A MAF is used to judge how much air is ingested by the engine so the ECM can calculate how much fuel is needed to keep the air/fuel ratio just about 14.7:1 at all times.

The MAF is basically a hot wire that the ECM sends current through, to keep that wire at the same temperature. As more air flows across the wire, the ECM needs to increase current through it to keep it at the same temperature and vice-versa. The ECM knows how much current is needed at a certain velocity of airflow at a few different set-points (idle -no load being one and a few higher RPM benchmarks. Using those figures it can thus interpolate and deduce the differences in current increases/decreases to keep that wire at the same temperature as more or less air coming into the engine (using mathematics and other sensors like the IAT and if equipped a MAP sensor can get this even more accurate.
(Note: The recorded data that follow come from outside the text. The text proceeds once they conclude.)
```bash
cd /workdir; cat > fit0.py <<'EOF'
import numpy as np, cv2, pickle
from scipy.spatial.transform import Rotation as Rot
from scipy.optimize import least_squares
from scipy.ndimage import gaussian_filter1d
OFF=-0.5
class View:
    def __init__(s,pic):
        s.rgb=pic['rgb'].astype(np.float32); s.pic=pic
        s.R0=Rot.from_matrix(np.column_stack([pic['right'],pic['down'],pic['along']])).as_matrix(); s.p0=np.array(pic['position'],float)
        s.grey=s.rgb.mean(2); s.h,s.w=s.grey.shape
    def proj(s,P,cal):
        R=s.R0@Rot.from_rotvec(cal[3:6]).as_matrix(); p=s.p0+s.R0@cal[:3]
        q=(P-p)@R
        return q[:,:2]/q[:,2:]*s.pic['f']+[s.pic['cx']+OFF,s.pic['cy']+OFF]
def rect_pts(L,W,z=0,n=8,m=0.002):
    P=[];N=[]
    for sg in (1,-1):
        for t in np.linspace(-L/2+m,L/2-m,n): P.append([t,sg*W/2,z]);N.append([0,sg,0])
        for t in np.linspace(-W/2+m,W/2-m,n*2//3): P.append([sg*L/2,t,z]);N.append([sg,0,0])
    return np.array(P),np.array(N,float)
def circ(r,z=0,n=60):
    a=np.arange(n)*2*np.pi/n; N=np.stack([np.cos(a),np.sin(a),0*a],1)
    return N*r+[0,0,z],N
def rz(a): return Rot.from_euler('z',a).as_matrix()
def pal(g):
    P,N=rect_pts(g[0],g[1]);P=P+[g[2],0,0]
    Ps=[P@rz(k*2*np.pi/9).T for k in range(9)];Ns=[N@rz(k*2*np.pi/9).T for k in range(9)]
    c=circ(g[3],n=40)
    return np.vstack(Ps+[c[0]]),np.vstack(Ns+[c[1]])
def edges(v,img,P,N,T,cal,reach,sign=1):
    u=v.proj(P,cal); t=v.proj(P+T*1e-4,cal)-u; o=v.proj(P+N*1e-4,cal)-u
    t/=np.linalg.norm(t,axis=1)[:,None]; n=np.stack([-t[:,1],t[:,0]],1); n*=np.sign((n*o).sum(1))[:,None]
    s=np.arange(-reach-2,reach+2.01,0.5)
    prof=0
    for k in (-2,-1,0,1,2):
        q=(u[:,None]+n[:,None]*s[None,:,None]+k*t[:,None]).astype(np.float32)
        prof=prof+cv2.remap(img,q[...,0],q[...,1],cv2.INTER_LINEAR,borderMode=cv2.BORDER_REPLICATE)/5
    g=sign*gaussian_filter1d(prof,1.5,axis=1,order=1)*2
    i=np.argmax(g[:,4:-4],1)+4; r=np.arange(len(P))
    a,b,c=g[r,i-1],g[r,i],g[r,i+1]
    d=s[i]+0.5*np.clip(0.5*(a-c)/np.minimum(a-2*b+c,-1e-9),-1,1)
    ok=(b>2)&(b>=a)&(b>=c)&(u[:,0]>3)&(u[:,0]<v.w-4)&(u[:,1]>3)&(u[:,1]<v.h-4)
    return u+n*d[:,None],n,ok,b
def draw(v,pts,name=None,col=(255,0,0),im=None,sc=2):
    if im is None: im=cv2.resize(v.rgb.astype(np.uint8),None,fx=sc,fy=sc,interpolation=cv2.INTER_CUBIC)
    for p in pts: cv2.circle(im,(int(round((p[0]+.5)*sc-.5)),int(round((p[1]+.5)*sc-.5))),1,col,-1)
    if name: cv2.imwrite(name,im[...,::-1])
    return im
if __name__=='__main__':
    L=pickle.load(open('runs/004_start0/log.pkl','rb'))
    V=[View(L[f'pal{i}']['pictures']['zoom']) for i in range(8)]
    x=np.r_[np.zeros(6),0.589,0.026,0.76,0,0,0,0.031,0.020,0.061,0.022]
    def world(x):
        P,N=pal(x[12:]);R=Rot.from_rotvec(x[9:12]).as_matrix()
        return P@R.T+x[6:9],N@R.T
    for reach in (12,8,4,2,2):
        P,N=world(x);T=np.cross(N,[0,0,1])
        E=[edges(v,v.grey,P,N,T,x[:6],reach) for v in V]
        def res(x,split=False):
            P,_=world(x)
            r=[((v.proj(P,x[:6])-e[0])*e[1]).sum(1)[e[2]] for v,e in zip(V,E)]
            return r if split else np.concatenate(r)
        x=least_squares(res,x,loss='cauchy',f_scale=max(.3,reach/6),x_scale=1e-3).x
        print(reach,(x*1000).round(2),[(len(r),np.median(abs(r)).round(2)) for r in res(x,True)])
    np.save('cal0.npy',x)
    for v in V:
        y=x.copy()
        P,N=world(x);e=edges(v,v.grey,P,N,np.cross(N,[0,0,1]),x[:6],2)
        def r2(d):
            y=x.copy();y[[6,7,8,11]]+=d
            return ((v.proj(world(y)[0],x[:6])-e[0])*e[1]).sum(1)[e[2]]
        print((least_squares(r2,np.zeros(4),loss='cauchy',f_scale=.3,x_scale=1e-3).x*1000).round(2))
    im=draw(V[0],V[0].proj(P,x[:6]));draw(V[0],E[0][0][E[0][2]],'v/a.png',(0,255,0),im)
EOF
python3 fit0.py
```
You can see how instantly cooling this hot wire would trigger the ECM into thinking that it has way more air all of the sudden and adjust the fuel trims to richen the mixture by increasing the injector "on-time" (PWM). Of course there really isn't that much airflow so the mixture becomes super-rich and causes misfires (P0300). This flashes the MIL because id this condition was valid, prolonged running under these conditions WOULD CAUSE premature Catalytic Converter FAILURE. Of course it's not valid and after the wire warms back up, the conditions and fuel trims go back to normal and the light goes back off.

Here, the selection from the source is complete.